Jeudi 8 juillet 2010, Benoît Poyet a soutenu sa thèse dont l’objectif était de mettre en pratique la définition du mètre à l’échelle de nanomètre en réalisant un Microscope à Force Atomique métrologique qui constituera la référence nationale française.
Exemple de réseau 2D utilisé
pour étalonner les AFM
(pas de 10 µm et hauteur de 180 nm)
Les microscopes en champ proche, et en particulier, le Microscope à Force Atomique (AFM), sont des outils parfaitement adapté à l’étude des propriétés physiques d’objets à l’échelle du nanomètre. C’est la raison pour laquelle il est très couramment utilisé dans le domaine des nanotechnologies et des nanosciences où les propriétés physiques des objets considérés sont fortement corrélés avec leurs dimensions. Typiquement, on réalise avec cet instrument des mesures dimensionnelles telles que : distance et pas de réseau, profondeur et hauteur de marche, caractérisation de forme, rugosité de surface, épaisseur de couche mince.
La justesse et les incertitudes des mesures sont garanties par l’étalonnage de ces microscopes en champs proche via des étalons de transfert assurant leur raccordement au mètre étalon. Jusqu’à ce jour, en France, la plupart des utilisateurs de ces instruments pour lesquels l’étalonnage est indispensable se tournent vers des méthodes de substitution (étalon de référence interne, étalonnage partiel) ou vers des laboratoires nationaux de métrologie étrangers.
Microscope à force atomique métrologique
développé au LNE
En France, le LNE est chargé de développer une expertise nationale dans le domaine de la nanométrologie dimensionnelle. Il a donc, dans le cadre d’une thèse dont l'objectif était de mettre en pratique la définition du mètre à l’échelle du nanomètre, réalisé un microscope à force atomique métrologique (mAFM), qui constituera la référence nationale française. Cet AFM, entièrement conçu au LNE, met en œuvre de nouvelles méthodes permettant de diminuer les niveaux d’incertitude existants. L’instrument permet des courses de déplacement de 60 µm suivant les directions horizontales et 15 µm dans la direction verticale.
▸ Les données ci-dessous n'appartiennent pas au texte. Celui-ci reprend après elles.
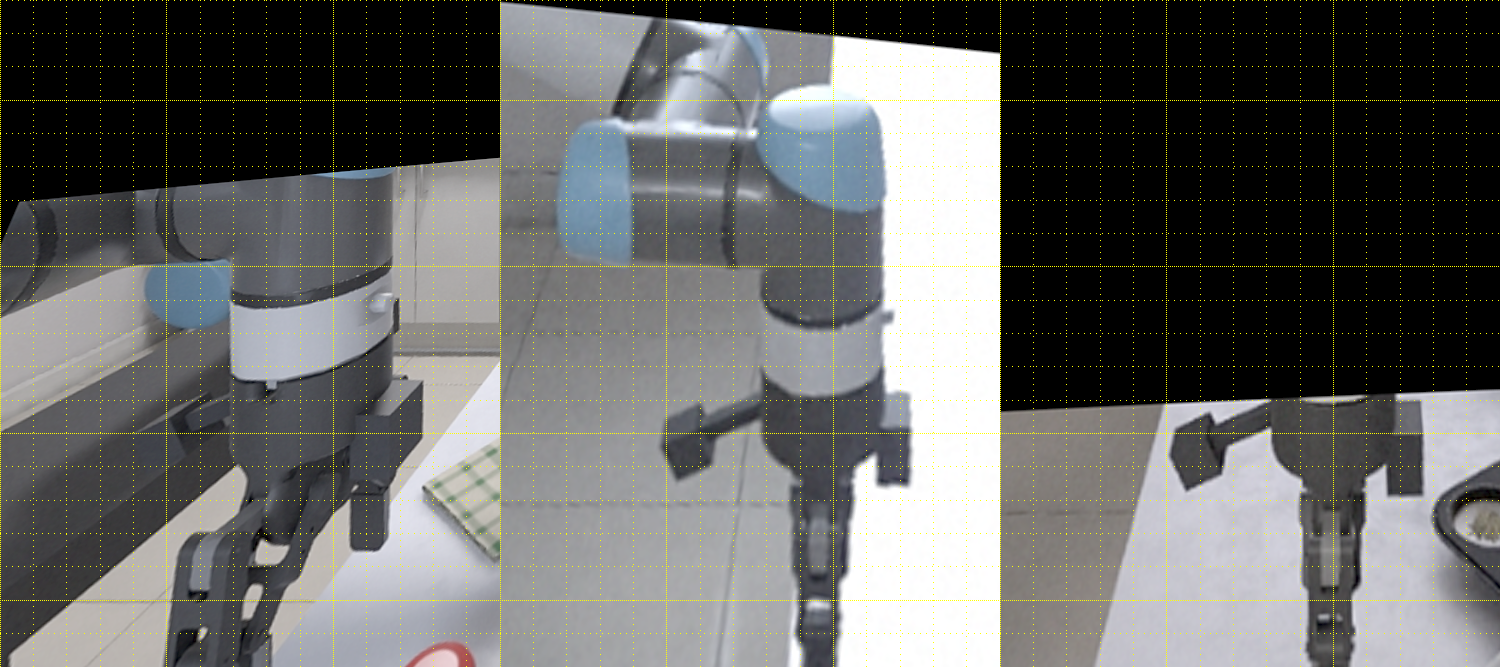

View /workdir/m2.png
Les déplacements relatifs de la pointe par rapport à l’échantillon sont mesurés en utilisant des interféromètres différentiels étalonnés ; l’incertitude associée à cette mesure est de l’ordre du nanomètre pour la totalité de la gamme de déplacement : les incertitudes de mesure de la position de la pointe par rapport à l’échantillon sont de l’ordre du nanomètre.
Les travaux réalisés au cours de cette thèse ont été guidés par la préoccupation de réduire les facteurs prépondérants du bilan d’incertitudes de l’instrument, à savoir : l’erreur d’Abbe, la mesure interférométrique et les effets thermiques.
Sur le premier point, la conception d’une platine de guidage en translation à lames flexibles possédant trois degrés de liberté permet de minimiser l’erreur d’Abbe. Les rotations parasites mesurées sur les prototypes sont de l’ordre du microradian sur l’ensemble de la gamme de déplacement. Elles sont inférieures aux erreurs de guidages des platines de guidage disponibles dans le commerce.
Concernant le deuxième aspect, de gros efforts ont été fournis afin de mettre en place un environnement dans lequel les mesures interférométriques sont les plus stables et les plus exactes possibles. Par ailleurs, une démarche expérimentale a été adoptée pour tester, mesurer et simuler le processus de mesure des interféromètres différentiels utilisés. Les niveaux de dérive obtenus sont excellents pour un AFM métrologique qui fonctionne à l’air ambiant.
Enfin, la prise en compte des perturbations thermiques potentielles sur la mesure a été traitée lors de la conception du mAFM, minimisant ce point dans le bilan d’incertitude prévisionnel. La température est très homogène dans l’instrument et permet de favoriser un mode de dilatation qui ne perturbe pas trop le résultat de mesurage. Les stabilités en température mesurées sur l’AFM sont très bonnes et permettent de réduire l’amplitude des dilatations résiduelles et leur rang dans le bilan d’incertitude.
Les premières mesures réalisées sont présentées dans le manuscrit. Elles permettent de vérifier expérimentalement les hypothèses et les choix de conception. Ces résultats ont été ensuite utilisés afin de dresser un bilan d’incertitude prévisionnel qui regroupe les principales contributions perturbant le procédé de mesure.
Dans la mesure où l’instrument a été conçu avec une tête fixe, il est possible de la remplacer par n’importe quel autre type de capteur (SNOM, STM, microscope interférométrique…). Cet aspect ouvre des perspectives intéressantes, en rendant possible l’association aux mesures dimensionnelles traçables, de mesures d’une autre grandeur (électrique, mécanique, magnétique…). Le mAFM pourrait ainsi devenir un instrument métrologique multigrandeur à l’échelle nanométrique.